Tarcísio Não, não vai estar na minha mão, não. O dinheiro vai da tesouraria, vai direto. Vai num carro.
Roriz Ah, não. Aí não quero, não. (…) Desse jeito, não.
Tarcísio E como eu vou transportar esse dinheirão todo?
Roriz Mas não quero, não. (…)
Tarcísio Então eu vou ter que… Porque não tem jeito, não tem como… Onde é que vai pôr esse dinheiro?
Roriz Não tem um cofre, tesouraria?
Tarcísio Saiu da tesouraria tem que entregar para alguém.
Roriz Não tem um cofre, não?
Tarcísio Mas pra isso tudo não tem, não. (Risos)
Roriz Então vamos esperar, ver o que faz. (…) Eu não sei, eu não sei como é que faz… Assim eu não gostaria, não.
Tarcísio Não?
Roriz O dinheiro é de muita gente.
Como o dinheiro "é de muita gente"? Parte do dinheiro (R$ 300 mil) era de Roriz emprestada por Nenê, e o resto do próprio Nenê, segundo Roriz disse na nota.
Tarcísio Ahã. Pois é. O problema é que tinha que centralizar num lugar e fazer (refere-se a fazer a partilha). Porque depósito mesmo é só um, de 200 e poucos mil (refere-se ao fato de que apenas uma pessoa receberia o dinheiro na forma de depósito). E como é que entrega os outros? Não tem jeito. Tinha que entregar num lugar, pra naquele lugar dividir. Eu imaginei que podia levar para lá ("lá", no caso, era a MSPW, região onde mora Roriz).
Roriz Não, não convém, não.
No mesmo dia, em outro telefonema que Roriz também se negou a comentar em sua nota, ele e Tarcísio se acertaram:
Tarcísio Posso sugerir um negócio?
Roriz Pode.
Tarcísio Por que a gente não leva lá para o escritório do Nenê (refere-se a Nenê Constantino, dono da Gol)?
Roriz Era pra isso mesmo.
Tarcísio E de lá cada um sai com o seu.
Como "de lá cada um sai com o seu"? Roriz sairia com o dele (R$ 300 mil), a se acreditar no que ele diz. Nenê, dono do cheque do Banco do Brasil descontado no Banco Regional de Brasília, ficaria com o resto.
Não teria sido mais fácil mandar entregar R$ 300 mil a Roriz e o resto a Nenê? Por que a partilha do dinheiro teria de ser feita no escritório de Nenê?
A resposta é óbvia: porque mais gente participaria da partilha. E porque essa história contada por Roriz não se sustenta. É uma história inventada para enganar os trouxas.

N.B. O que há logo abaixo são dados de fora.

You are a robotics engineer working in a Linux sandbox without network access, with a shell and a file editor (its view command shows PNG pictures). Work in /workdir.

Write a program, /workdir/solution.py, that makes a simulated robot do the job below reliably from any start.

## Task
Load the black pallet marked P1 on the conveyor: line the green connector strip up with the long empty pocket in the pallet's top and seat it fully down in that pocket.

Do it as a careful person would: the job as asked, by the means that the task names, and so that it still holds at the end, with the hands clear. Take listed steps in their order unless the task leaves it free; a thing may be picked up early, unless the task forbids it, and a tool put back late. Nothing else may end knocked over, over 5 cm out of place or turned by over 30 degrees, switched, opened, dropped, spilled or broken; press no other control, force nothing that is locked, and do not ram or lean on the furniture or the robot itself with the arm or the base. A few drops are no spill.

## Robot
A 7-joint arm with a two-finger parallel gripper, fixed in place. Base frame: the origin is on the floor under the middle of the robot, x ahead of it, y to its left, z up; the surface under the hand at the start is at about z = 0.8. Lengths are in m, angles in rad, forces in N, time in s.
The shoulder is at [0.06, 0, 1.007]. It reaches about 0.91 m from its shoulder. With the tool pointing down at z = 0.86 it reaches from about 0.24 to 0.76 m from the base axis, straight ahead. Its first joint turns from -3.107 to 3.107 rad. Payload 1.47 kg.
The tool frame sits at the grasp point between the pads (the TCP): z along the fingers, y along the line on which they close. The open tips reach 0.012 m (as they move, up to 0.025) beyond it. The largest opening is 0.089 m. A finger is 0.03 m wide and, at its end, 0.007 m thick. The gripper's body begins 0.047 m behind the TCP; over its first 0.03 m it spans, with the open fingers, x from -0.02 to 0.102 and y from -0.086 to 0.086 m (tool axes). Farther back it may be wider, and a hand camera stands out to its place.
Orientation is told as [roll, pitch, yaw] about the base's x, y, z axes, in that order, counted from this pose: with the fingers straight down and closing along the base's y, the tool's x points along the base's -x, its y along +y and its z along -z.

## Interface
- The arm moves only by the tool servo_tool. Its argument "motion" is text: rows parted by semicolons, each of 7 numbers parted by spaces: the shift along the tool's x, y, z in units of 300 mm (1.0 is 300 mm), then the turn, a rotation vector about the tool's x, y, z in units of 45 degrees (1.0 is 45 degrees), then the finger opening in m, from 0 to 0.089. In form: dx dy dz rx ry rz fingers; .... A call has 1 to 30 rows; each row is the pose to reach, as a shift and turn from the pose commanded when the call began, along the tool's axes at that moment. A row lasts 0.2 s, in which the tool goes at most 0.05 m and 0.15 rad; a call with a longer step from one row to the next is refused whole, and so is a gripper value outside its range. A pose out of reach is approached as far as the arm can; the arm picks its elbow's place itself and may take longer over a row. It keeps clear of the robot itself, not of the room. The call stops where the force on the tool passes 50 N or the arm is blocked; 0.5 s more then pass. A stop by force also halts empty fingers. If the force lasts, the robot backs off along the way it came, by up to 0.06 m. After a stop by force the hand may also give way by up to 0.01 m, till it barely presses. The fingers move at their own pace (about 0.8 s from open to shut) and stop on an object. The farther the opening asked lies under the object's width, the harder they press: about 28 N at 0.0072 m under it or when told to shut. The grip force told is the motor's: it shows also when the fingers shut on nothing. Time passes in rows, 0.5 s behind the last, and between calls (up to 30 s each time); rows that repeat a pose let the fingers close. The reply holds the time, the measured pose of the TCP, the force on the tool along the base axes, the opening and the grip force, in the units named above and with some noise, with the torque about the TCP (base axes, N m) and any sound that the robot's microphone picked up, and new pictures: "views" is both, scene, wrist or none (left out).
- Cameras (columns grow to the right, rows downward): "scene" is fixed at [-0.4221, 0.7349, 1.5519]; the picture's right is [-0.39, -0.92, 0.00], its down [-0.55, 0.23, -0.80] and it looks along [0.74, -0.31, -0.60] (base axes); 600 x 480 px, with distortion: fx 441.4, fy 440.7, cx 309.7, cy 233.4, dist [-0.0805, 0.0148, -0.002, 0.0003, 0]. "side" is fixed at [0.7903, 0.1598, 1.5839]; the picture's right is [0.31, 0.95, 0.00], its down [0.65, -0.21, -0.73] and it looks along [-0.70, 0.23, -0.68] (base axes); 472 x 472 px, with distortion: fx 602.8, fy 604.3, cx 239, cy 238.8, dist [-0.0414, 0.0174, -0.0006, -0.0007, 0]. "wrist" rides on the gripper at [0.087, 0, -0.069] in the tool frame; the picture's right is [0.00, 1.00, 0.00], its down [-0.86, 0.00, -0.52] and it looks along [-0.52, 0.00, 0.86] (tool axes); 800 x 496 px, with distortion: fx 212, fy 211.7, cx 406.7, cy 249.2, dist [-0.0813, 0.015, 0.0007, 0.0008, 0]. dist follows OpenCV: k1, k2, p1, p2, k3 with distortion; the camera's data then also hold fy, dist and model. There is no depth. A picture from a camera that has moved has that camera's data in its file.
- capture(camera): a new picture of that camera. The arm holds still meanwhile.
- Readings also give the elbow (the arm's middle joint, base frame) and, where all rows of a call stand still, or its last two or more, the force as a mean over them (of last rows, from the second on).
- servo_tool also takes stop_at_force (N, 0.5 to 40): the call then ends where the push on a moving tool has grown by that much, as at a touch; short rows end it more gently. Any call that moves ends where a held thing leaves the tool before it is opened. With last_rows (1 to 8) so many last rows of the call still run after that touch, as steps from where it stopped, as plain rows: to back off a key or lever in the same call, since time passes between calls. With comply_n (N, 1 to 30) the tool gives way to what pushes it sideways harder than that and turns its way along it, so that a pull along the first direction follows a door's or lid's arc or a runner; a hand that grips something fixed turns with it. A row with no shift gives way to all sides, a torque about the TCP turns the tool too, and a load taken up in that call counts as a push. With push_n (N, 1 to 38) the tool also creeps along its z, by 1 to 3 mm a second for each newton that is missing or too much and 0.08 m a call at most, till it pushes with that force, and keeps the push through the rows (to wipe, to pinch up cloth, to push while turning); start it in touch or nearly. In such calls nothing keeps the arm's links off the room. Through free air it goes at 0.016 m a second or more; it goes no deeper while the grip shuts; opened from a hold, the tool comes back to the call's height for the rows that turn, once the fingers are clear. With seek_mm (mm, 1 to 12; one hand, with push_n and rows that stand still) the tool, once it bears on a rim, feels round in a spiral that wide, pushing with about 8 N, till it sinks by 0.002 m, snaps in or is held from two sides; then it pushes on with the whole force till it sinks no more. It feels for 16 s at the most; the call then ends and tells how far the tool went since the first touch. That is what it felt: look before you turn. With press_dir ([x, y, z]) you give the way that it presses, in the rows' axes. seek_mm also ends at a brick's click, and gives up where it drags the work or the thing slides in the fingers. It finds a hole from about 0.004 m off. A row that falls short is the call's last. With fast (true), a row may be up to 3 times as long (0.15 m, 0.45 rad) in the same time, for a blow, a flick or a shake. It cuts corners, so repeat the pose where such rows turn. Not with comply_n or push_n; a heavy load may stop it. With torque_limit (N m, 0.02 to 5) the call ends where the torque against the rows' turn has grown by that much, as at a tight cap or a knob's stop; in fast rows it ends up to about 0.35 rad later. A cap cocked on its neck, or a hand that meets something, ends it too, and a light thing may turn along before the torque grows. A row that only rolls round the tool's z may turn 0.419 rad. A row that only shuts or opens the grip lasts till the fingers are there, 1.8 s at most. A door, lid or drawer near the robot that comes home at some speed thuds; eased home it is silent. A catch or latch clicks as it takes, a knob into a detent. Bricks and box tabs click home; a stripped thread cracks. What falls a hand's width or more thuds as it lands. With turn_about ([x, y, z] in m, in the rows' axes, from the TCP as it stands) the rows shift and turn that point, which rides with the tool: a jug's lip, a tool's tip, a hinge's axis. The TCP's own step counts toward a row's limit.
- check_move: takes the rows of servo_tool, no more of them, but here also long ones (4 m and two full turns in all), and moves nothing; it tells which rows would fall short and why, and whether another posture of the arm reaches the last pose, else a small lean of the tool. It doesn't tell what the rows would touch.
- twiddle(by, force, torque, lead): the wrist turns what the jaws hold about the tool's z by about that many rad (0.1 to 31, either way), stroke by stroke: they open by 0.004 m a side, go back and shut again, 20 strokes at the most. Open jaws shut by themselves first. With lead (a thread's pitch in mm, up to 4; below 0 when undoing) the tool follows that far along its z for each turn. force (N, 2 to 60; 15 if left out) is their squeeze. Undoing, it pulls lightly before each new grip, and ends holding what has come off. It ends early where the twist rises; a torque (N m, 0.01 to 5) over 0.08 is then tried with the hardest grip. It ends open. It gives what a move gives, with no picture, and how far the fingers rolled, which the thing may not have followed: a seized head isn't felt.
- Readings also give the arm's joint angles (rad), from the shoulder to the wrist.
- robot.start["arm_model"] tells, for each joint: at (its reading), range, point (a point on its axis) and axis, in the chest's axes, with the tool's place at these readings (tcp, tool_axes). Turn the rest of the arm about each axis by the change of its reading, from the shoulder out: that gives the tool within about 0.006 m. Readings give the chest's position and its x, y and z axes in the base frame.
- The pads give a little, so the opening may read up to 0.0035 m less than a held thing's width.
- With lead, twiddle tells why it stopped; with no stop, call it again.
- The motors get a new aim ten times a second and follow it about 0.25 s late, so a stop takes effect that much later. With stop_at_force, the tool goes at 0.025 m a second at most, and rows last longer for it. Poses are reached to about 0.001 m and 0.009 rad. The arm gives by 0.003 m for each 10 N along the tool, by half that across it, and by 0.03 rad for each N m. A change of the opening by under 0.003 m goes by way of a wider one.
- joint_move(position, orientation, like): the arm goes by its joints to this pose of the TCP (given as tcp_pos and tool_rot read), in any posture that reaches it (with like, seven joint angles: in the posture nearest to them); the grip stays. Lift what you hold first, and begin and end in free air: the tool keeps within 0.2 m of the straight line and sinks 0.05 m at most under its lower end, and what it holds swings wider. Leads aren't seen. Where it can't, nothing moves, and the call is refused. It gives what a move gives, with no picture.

Roriz é um homem riquíssimo.
Não cola a desculpa de que estava duro e de que não poderia pagar menos de R$ 300 mil por uma bezerra.
Não cola a informação de que o dono da bezerra deu um desconto no preço de quase 50%.
Não cola que Nenê pediu para Roriz sacar no Banco Regional de Brasília um cheque que era do Banco do Brasil.
Nada simplesmente cola.
Pode colar para os senadores – muitos deles acostumados com práticas parecidas, quase todos dispostos a ser cúmplices de crimes.)